First, I don't see how you got from the first to the second line.
Second, to go from the second to the third line, you seem to have divided both sides by $0.5$ to get $6\leq x^2$, and then you tried taking the square root. Unfortunately, you seem to have forgotten that $\sqrt{x^2}=|x|$, not $x$. so you should really have gotten $\sqrt{6}\leq |x|$, which would have let to $x\geq \sqrt{6}$ or $x\leq -\sqrt{6}$.
Okay, let's take it from the top. First, let us "bring down" the exponent by taking logarithms. Since the logarithm is a stricitly increasing function, $0\lt a\leq b$ holds if and only if $\ln(a)\leq \ln(b)$ holds. So $$\begin{align*} (0.25)^{3-0.5x^2} &\leq 8\\ (3-0.5x^2) \ln(0.25) &\leq \ln(8)\\ -0.5x^2\ln\left(\frac{1}{4}\right) &\leq \ln(8) -3\ln\left(\frac{1}{4}\right)\\ -0.5x^2(-\ln(4)) &\leq \ln(8) + 3\ln(4)\\ x^2\ln(2) &\leq 3\ln(2)+6\ln(2)\\ x^2\ln(2) &\leq 9\ln(2)\\ x^2 &\leq 9. \end{align*}$$ The last inequality because $\ln(2)\gt 0$, so dividing through by $\ln(2)$ does not affect the inequality sign.

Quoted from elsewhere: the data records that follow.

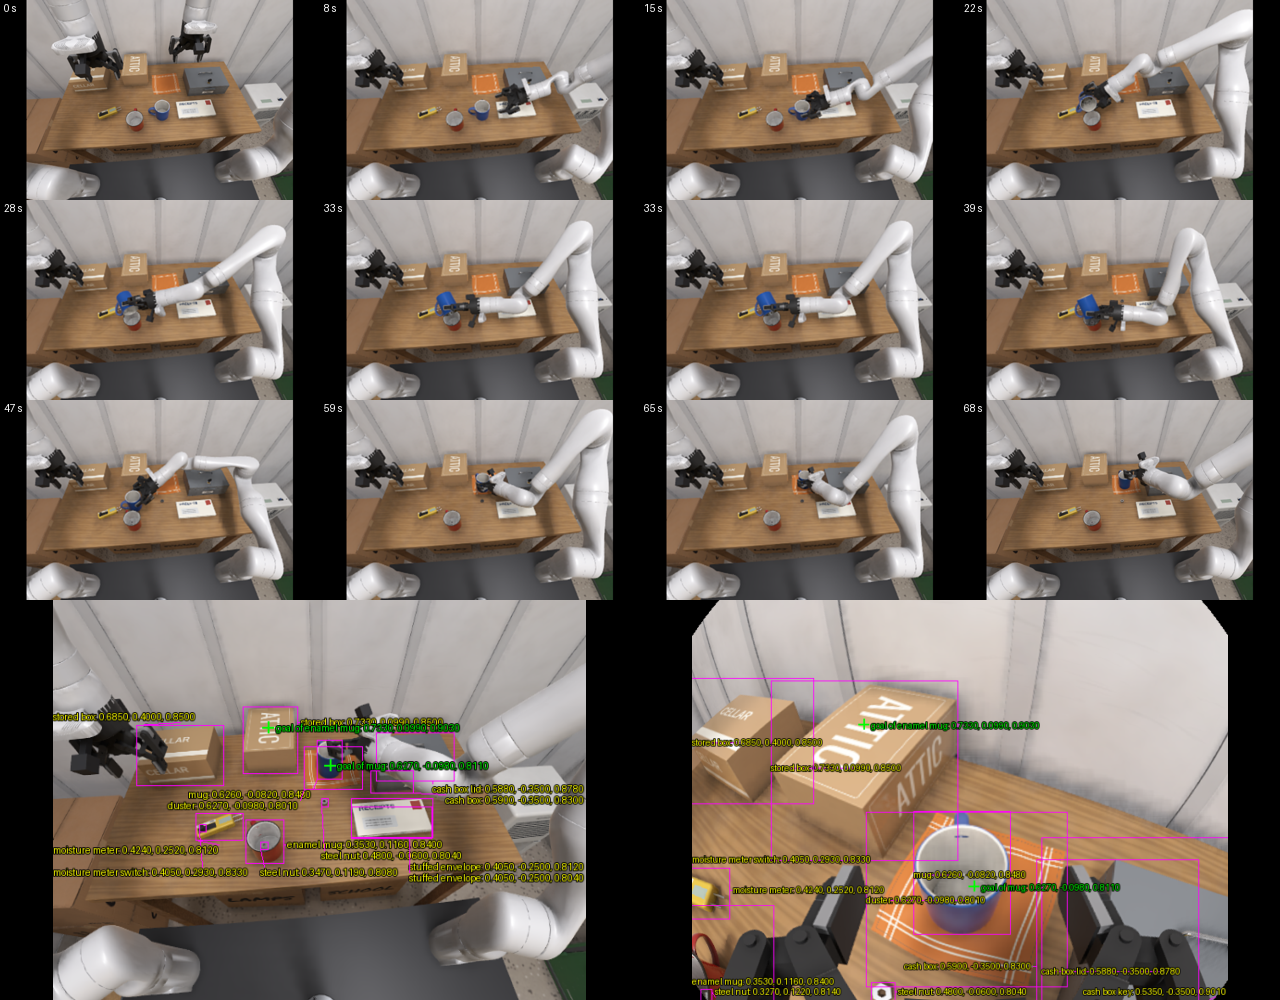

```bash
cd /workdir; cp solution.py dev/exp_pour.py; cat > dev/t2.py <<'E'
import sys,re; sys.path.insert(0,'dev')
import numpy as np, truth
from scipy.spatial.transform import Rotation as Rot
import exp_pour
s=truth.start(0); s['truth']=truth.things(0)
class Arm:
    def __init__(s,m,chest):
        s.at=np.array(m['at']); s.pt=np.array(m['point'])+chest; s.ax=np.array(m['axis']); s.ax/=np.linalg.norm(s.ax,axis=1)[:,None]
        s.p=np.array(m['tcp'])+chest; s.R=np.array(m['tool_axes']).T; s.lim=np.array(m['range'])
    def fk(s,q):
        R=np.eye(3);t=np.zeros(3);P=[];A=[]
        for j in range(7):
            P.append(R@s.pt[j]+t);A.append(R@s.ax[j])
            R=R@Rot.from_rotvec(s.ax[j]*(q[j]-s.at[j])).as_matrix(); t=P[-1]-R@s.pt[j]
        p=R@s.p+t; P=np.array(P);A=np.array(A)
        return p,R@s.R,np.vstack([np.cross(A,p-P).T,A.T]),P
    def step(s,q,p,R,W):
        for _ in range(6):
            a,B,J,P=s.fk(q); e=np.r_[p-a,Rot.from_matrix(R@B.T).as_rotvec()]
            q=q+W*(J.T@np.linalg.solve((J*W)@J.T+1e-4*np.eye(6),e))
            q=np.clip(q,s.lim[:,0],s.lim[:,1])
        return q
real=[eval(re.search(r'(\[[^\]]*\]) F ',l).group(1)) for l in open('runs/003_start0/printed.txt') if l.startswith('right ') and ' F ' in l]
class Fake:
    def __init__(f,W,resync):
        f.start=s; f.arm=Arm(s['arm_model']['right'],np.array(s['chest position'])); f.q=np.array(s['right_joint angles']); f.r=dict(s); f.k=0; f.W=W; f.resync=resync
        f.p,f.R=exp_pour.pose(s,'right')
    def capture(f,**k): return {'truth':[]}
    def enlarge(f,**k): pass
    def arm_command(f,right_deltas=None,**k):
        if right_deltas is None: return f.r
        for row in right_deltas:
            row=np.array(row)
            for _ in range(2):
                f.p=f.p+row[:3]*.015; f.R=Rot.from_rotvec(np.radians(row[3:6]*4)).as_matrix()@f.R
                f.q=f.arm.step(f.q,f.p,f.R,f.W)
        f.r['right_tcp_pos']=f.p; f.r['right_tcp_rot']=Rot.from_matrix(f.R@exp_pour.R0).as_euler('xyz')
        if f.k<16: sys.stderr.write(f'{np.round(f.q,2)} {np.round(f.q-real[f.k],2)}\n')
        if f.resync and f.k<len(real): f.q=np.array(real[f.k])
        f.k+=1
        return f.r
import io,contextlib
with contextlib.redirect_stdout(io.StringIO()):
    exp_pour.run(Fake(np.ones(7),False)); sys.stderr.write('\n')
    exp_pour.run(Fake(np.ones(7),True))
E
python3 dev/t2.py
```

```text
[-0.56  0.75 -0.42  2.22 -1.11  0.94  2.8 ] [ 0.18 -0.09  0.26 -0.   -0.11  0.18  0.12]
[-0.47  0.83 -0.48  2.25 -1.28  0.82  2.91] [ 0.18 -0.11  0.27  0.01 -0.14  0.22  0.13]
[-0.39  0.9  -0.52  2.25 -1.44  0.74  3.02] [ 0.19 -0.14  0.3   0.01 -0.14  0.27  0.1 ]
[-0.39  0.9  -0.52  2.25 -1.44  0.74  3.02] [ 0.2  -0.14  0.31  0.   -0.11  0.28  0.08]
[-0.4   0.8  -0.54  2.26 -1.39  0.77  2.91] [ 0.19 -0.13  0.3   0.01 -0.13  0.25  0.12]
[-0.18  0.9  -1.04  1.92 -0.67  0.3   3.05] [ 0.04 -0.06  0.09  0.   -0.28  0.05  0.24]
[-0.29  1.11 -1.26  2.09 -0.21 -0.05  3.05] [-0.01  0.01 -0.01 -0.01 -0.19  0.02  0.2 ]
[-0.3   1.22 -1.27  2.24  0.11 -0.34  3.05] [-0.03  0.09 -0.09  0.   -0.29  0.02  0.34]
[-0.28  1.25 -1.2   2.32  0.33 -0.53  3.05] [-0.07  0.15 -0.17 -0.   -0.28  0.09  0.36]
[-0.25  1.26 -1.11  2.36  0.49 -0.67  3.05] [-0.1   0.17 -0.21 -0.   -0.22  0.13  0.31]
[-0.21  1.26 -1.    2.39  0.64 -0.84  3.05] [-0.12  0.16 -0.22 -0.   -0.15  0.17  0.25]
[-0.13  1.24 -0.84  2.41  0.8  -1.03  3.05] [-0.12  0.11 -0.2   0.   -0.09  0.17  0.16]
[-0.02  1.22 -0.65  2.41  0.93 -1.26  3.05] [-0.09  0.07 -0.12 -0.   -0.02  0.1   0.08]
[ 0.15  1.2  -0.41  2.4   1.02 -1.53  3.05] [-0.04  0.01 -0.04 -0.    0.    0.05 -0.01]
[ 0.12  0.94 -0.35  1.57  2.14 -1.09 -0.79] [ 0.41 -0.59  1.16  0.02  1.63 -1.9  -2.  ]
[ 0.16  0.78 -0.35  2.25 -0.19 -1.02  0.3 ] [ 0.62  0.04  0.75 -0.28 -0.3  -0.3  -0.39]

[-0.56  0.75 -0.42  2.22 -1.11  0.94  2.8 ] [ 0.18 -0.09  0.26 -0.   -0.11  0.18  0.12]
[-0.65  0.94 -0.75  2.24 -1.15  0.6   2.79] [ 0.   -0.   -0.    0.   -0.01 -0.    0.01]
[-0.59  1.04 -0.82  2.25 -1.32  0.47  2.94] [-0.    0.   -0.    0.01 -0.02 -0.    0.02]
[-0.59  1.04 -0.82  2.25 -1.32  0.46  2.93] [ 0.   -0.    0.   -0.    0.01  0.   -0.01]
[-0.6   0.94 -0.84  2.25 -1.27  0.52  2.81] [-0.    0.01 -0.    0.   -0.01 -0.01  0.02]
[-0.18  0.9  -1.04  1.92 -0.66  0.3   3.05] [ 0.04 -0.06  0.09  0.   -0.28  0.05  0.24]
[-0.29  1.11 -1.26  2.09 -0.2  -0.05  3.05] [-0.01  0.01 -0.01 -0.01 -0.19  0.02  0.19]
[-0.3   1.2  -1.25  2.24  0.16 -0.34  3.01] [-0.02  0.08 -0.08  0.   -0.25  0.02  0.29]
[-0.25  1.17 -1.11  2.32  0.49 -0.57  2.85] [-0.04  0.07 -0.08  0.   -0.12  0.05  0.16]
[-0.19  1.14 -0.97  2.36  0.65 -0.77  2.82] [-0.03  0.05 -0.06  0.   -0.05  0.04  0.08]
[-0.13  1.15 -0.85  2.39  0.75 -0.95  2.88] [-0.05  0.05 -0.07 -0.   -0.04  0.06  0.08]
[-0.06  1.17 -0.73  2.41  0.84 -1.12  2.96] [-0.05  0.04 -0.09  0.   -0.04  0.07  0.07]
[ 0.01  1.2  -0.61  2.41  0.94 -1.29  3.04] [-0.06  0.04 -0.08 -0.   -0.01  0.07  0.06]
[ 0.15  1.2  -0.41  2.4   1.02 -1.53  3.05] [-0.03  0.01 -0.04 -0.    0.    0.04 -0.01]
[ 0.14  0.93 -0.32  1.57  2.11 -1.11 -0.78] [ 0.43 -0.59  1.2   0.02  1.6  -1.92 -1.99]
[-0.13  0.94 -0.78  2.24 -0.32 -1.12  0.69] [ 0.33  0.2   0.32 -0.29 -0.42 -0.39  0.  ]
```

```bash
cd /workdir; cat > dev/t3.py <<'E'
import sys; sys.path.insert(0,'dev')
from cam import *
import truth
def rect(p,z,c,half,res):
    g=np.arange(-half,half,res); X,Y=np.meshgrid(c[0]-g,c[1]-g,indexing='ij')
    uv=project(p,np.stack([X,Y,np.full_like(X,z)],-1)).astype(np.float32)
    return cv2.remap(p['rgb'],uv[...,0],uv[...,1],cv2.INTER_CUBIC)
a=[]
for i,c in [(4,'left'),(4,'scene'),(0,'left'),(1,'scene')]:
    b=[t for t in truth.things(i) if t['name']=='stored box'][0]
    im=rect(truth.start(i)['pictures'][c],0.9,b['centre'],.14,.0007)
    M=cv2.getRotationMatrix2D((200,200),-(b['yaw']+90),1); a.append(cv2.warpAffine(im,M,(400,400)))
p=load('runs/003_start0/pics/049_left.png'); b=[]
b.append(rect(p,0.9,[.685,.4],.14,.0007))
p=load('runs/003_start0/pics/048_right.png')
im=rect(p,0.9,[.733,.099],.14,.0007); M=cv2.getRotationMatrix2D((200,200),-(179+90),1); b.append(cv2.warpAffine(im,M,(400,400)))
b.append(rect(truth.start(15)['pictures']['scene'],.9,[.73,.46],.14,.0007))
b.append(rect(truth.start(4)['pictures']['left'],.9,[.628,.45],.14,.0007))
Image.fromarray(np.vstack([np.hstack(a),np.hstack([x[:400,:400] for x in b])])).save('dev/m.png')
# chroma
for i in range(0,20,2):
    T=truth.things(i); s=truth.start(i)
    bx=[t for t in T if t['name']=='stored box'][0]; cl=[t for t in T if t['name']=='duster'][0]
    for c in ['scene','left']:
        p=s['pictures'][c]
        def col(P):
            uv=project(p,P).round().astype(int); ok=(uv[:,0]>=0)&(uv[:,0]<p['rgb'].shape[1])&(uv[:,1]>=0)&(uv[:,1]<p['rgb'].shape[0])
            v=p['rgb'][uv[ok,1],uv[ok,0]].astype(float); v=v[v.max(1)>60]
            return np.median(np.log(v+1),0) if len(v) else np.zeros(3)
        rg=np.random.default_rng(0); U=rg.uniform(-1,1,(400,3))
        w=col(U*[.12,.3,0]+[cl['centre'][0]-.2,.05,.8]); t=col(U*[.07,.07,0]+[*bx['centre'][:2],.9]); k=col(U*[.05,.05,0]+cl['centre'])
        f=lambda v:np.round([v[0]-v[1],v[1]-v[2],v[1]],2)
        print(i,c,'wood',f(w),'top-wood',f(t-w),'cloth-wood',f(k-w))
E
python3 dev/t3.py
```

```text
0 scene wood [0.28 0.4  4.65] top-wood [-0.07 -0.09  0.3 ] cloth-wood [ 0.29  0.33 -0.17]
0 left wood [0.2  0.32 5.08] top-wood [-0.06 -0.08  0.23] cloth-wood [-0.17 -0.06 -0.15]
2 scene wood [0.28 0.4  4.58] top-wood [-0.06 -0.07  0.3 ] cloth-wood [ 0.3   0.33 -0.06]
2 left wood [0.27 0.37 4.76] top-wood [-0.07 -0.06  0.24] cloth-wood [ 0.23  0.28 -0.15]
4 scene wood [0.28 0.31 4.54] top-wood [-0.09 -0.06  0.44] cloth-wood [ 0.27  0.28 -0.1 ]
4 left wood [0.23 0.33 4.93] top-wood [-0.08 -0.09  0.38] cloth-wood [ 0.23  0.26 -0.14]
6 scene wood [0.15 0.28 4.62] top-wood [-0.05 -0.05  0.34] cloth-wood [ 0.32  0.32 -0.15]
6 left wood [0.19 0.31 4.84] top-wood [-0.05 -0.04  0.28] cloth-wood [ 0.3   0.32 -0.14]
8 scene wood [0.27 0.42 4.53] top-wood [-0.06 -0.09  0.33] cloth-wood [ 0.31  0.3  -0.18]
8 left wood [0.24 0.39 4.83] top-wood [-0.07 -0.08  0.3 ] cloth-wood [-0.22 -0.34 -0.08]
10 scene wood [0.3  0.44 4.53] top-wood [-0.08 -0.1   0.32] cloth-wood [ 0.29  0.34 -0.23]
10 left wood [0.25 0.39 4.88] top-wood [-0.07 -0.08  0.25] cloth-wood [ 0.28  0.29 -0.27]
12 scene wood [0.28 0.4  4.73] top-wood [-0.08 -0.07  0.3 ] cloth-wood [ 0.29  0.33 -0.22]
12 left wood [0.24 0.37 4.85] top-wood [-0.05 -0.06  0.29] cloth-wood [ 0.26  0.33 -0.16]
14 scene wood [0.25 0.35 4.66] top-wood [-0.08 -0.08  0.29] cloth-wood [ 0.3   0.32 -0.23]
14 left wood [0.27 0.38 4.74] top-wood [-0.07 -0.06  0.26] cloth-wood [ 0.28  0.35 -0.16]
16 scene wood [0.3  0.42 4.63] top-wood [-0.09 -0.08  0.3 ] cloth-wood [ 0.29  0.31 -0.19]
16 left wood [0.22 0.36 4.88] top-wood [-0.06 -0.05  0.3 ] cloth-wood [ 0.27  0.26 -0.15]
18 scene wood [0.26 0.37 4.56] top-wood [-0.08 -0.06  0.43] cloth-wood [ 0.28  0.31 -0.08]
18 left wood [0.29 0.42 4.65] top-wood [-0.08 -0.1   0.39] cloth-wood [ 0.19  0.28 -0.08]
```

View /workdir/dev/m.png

Now we can take square roots on both sides and we get $$|x|=\sqrt{x^2} \leq 3$$ and this is equivalent to $-3\leq x\leq 3$; i.e., to the solution set being $[-3,3]$.
The numbers $0.25$ and $8$ are both "nice" powers of $2$, which allows for a simple approach.
The right-hand side is $2^3$. Since $0.25=2^{-2}$, the left-hand side is $(2^{-2})^{3-0.5x^2}$, which is $2^{x^2-6}$.
So our inequality can be rewritten as $$2^{x^2-6} \le 2^3,$$ or equivalently, by dividing both sides by $2^3$, as $$2^{x^2-9} \le 1.$$ This inequality holds precisely if the exponent $x^2-9$ is $\le 0$, that is, when $-3\le x\le 3$.